So Lake, in essence, beat them to the punch by conceding everything that Richer first alleged and that she knew statements she made about Richer and the election were false.

Richer’s attorney Jared Davidson praised the filing as a victory.

“This is clearly an admission that Ms. Lake, her campaign and her Super PAC have no evidence whatsoever to back their false claims about our client,” Davidson said.

Davidson said a motion for a default judgment is a method for a plaintiff to get relief in a case when the defendant does not defend themselves in court. That is at play here, because Lake’s team unsuccessfully sought to get the case dismissed but never officially filed an answer to Richer’s lawsuit disputing the allegations.
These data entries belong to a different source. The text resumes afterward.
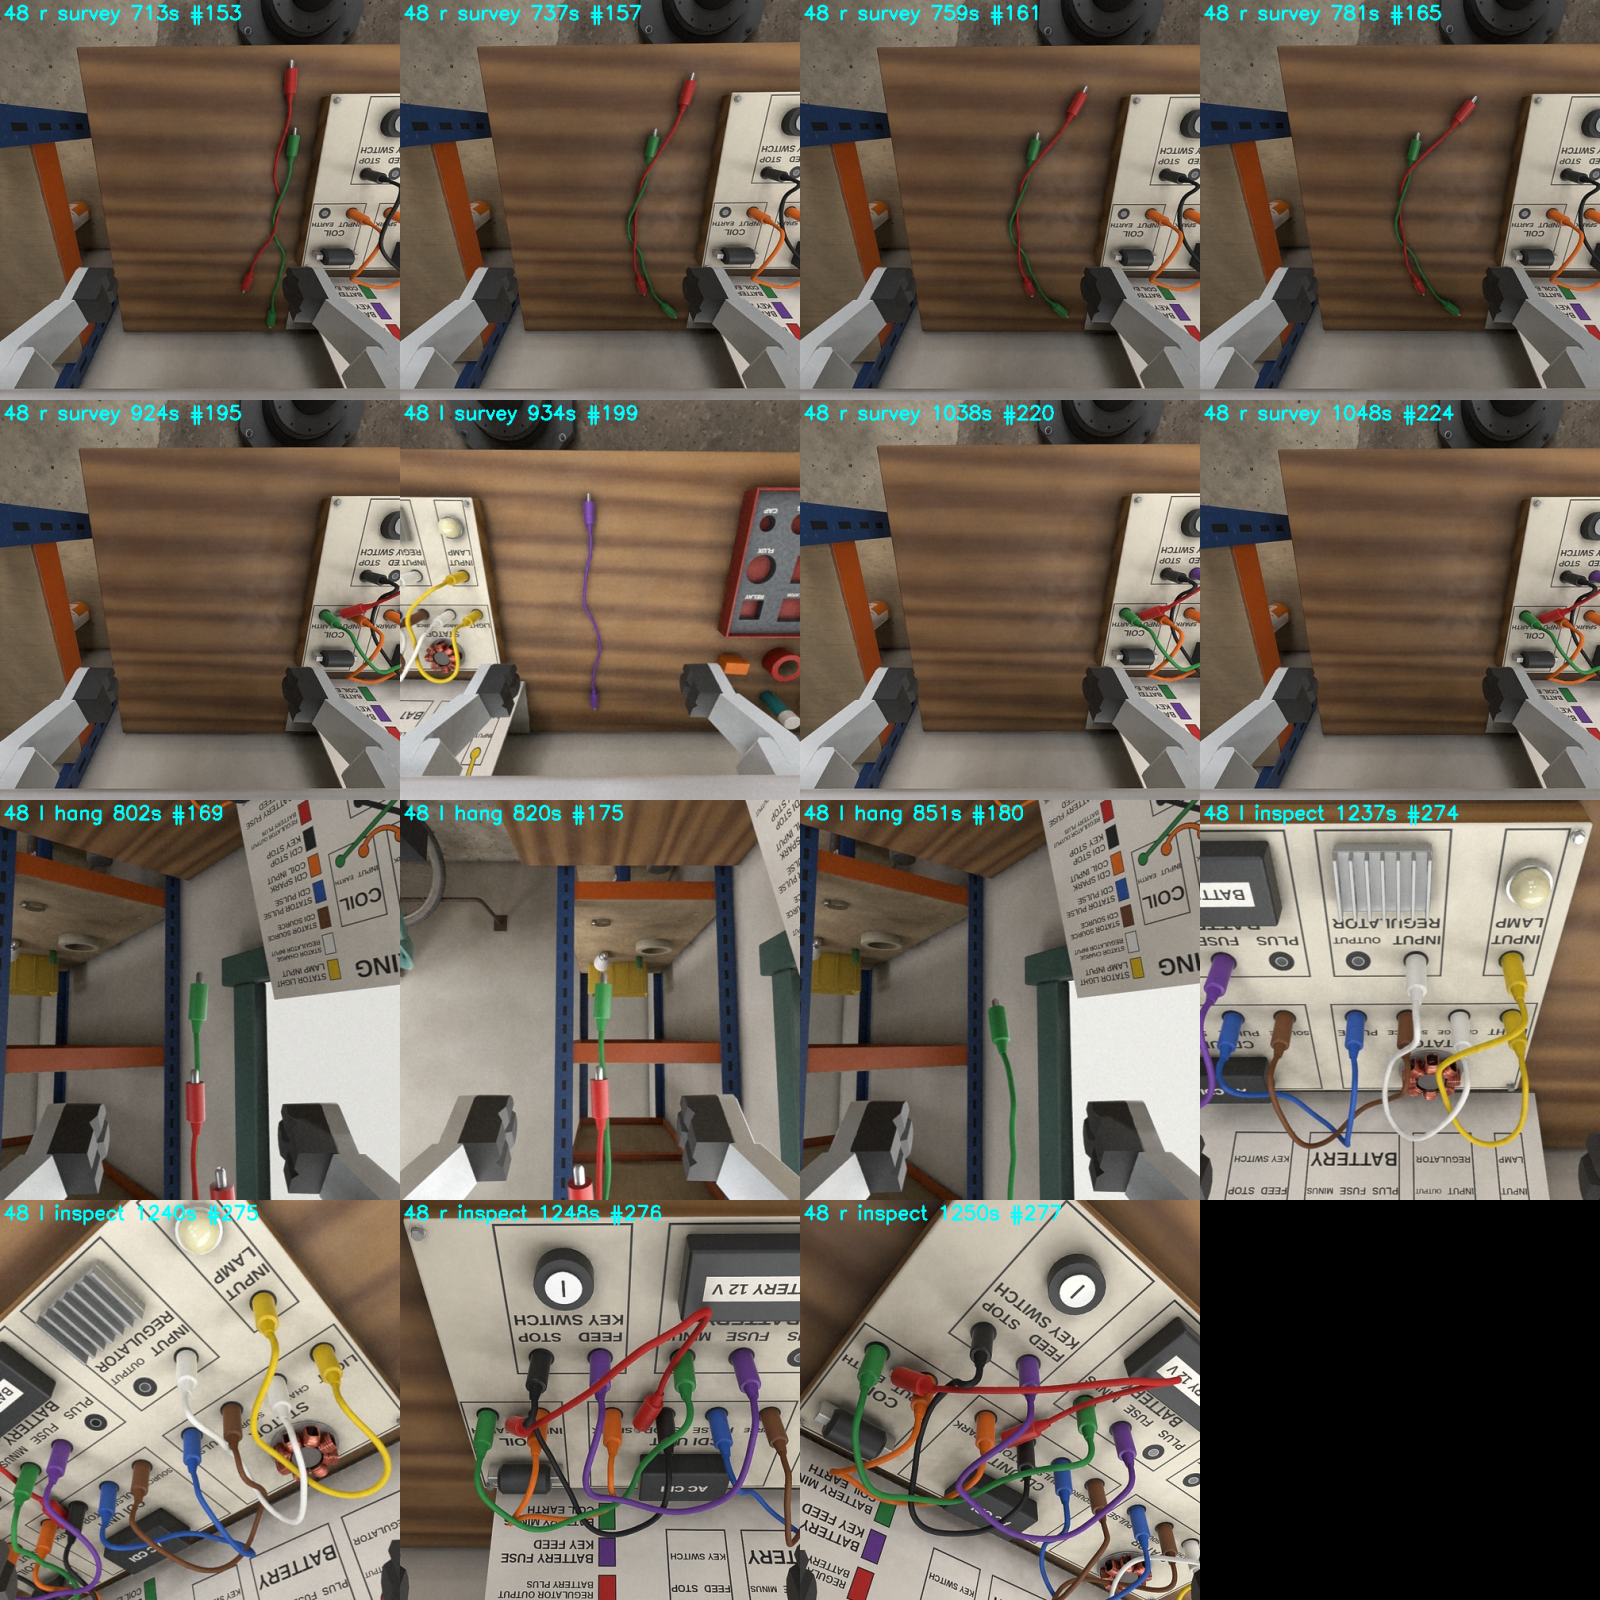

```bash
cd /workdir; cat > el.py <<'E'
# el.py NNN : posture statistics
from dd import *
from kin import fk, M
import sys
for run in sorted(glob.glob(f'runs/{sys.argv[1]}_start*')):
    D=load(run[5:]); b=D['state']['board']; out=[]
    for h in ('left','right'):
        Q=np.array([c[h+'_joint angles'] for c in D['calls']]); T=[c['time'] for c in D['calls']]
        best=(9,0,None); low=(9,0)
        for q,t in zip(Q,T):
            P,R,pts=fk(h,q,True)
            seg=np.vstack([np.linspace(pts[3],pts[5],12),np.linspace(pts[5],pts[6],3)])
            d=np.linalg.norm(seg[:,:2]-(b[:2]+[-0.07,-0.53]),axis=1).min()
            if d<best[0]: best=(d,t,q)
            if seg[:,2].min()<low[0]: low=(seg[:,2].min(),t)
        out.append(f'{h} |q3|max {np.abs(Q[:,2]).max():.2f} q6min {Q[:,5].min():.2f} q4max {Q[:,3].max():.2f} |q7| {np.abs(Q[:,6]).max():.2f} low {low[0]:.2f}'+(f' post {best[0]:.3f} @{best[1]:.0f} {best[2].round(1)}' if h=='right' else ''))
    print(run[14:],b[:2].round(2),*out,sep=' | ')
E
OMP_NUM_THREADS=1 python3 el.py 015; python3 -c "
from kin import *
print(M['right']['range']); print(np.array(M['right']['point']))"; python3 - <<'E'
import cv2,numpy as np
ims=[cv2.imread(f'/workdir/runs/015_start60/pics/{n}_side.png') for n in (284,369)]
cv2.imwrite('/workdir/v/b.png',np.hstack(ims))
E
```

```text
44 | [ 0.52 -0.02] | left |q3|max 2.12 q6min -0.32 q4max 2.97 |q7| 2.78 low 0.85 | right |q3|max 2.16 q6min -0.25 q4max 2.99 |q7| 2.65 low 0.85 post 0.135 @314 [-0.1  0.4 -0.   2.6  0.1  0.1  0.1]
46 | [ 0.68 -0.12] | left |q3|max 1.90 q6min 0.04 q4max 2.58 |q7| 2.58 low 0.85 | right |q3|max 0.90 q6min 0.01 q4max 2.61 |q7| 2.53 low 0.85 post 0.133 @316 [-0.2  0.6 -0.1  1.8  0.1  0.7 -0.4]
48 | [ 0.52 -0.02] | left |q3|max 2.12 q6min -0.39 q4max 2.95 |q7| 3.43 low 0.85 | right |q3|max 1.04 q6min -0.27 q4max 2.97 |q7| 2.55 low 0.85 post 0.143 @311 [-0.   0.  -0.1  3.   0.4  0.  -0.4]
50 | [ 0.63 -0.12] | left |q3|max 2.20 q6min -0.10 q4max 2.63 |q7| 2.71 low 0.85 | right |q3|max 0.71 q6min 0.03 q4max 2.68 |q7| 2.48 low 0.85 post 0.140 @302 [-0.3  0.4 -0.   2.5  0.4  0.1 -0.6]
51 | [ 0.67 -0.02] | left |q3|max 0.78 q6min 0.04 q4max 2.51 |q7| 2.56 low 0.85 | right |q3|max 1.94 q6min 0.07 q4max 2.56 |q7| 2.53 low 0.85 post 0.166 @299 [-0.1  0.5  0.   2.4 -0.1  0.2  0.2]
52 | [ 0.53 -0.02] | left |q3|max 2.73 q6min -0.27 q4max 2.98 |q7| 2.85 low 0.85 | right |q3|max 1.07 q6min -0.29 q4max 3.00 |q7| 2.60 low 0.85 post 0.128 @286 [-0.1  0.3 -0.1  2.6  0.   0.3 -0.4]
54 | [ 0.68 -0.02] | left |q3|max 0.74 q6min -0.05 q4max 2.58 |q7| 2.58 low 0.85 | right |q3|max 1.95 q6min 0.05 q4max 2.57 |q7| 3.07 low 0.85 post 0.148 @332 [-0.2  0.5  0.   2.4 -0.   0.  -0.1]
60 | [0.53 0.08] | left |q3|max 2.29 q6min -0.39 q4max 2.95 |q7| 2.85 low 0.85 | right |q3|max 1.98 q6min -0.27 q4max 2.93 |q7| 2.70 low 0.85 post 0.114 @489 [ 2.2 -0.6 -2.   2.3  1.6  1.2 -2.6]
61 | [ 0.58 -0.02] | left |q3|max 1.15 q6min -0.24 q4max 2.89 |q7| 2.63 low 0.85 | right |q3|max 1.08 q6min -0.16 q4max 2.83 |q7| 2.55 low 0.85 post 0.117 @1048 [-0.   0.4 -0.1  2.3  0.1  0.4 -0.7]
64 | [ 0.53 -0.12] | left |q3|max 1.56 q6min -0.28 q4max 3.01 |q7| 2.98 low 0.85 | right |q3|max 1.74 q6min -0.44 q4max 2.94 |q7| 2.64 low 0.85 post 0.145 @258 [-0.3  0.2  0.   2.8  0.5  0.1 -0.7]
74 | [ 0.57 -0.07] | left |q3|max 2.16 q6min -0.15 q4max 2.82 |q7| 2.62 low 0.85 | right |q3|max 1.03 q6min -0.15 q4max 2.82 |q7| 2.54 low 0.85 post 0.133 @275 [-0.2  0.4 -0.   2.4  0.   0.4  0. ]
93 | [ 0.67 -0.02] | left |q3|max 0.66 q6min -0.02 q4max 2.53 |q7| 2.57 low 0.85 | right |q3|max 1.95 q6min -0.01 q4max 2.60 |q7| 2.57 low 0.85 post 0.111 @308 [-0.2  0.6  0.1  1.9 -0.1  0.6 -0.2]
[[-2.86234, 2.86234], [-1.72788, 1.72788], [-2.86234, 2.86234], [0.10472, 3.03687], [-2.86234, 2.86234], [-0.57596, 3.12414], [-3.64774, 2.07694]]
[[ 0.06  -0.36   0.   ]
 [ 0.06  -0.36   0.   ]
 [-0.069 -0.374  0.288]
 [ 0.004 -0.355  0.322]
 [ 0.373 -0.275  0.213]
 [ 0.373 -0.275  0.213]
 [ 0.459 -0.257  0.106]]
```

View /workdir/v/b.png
“Ms. Lake has effectively conceded the issue of liability on whether or not she committed defamation as alleged in our complaint,” Davidson said.

Lake's attorneys disagreed with that characterization.

“It is often said that defaulting admits the allegations in the operative complaint. This is a misnomer,” the attorneys wrote.

And Lake posted a video claiming she is the victim of a political witch hunt and did not admit to defaming Richer. She claimed the lawsuit is an attempt to distract from her U.S. Senate campaign and accused Richer of weaponizing the legal process.

“Since they can’t blackmail or bribe me, they’ve resorted to filing a punishing lawsuit to try to stop me and bleed me dry,” Lake said in the video.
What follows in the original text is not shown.